I doubt most of the game developers NV approached are idiots.

And to be honest, I honestly don't see what's the problem -- I'm not gonna die if I chosed not to buy a game out of "principle".

PS. I found certain things in the "article" more interesting than the one you chosed to highlight, Geo.
 
Let's assume that Nvidia's developer assistance here is actually that - developer assistance. Don't you think that ATI hardware would benefit as well, raising performance across the board? I think I understand where you're coming from though. Nvidia hardware sucks and they need to teach developers all these tricks and workarounds to eek out usable performance. These optimizations don't help ATI hardware at all because it doesn't suck. Does that about sum it up?

From an engineering standpoint Nvidia does have a history of cutting corners - 128-bit bus on NV30, PP, aggressive trilinear and AF optimization/cheating, slow DB. Maybe even slow GS this time around. The only time people complained about ATI's stuff was during the SM3.0 hype and most dont really care about the lack of VTF on R580.

Having said that, if the TWIMTBP program does not intentionally hurt the competition then I have no clue what people are complaining about. If it raises Nvidia's esteem in developer circles and puts their branding in front of more consumers then it's fair game IMO. And even more so if it really does contribute to developer knowledge and better games as this guy claims.

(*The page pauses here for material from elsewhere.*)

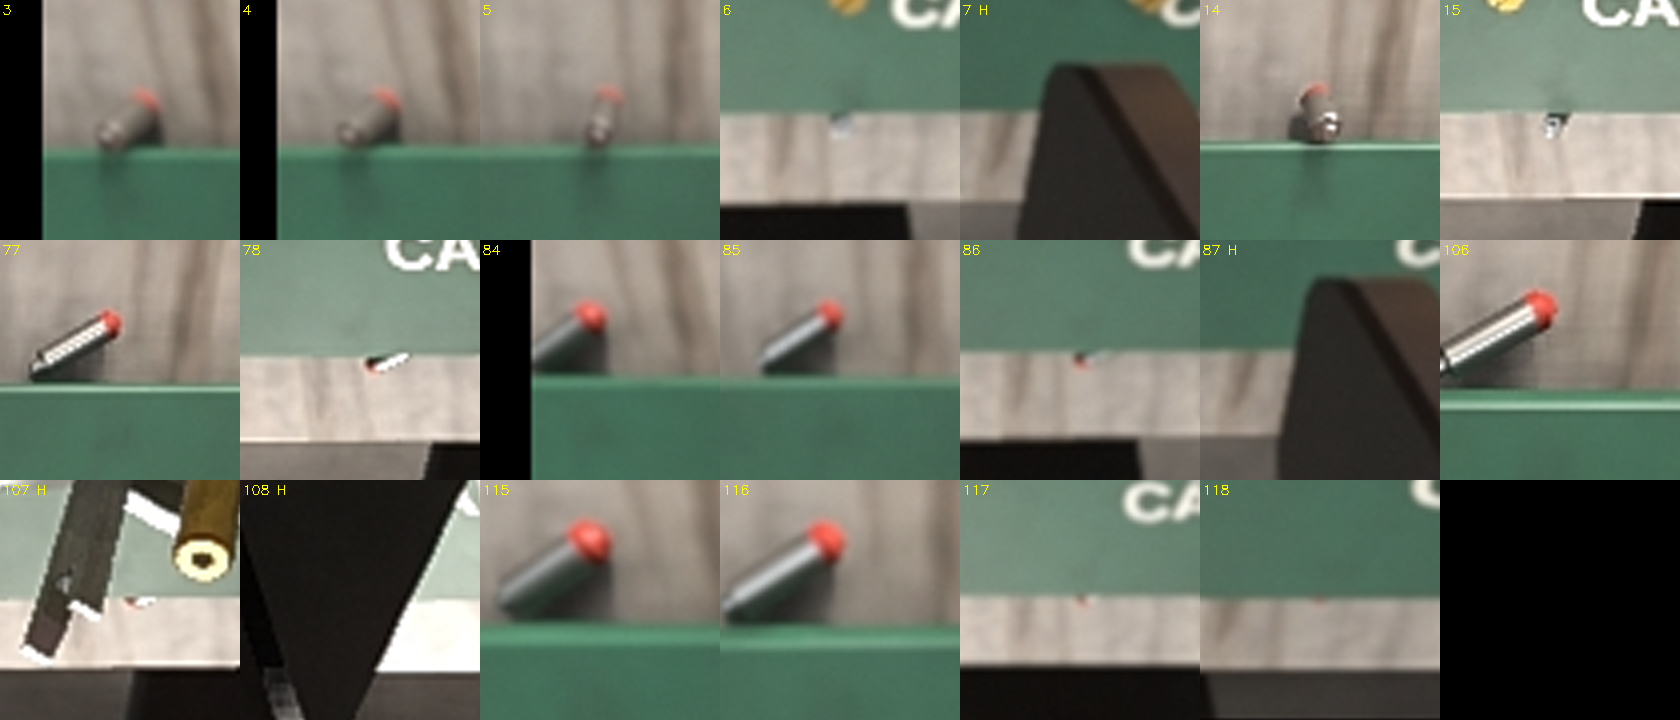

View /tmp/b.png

There have been a few TWIMTBP games that were nvidia only.
Some train game I believe, for one. (so nobody cared)
And not sure if Metal Gear Solid 2 was even TWIMTBP, but it only ran on nvidia cards at release.
 
Some train game I believe, for one. (so nobody cared)
That was BridgeIT! an updated version of PontiFex.. not a train game but a bridge building/construction sim.

And not sure if Metal Gear Solid 2 was even TWIMTBP, but it only ran on nvidia cards at release.
? Oh seriously, then I have to uninstall it as soon as I can because I never encountered a hitch when playing it on ATI hardware.

Other than marketing a TWIMTBP game doesn't actually make nV hardware run better as there have been numerous examples of those titles that just ran better on ATI hardware. the fact that the guy that wrote the shaders works for nV doesn't always mean that some hardware problems will automatically resolve.
 
That was BridgeIT! an updated version of PontiFex.. not a train game but a bridge building/construction sim.


? Oh seriously, then I have to uninstall it as soon as I can because I never encountered a hitch when playing it on ATI hardware.

Other than marketing a TWIMTBP game doesn't actually make nV hardware run better as there have been numerous examples of those titles that just ran better on ATI hardware. the fact that the guy that wrote the shaders works for nV doesn't always mean that some hardware problems will automatically resolve.


I said at release MGS2 didn't run on ATI hardware, they soon released a patch that allowed it to. (in fact, I believe that patch is needed for later nvidia cards as well)
It's possible they released a new sku of MGS2 with the patch already applied, but I got the game well after its initial heyday and the version I had came sans-patch.
 
well no it doesn't have anything to do with them, this is what THQ was looking for :smile: and nV said they don't want to bid for it because they already put in a butt load of effort with their game program.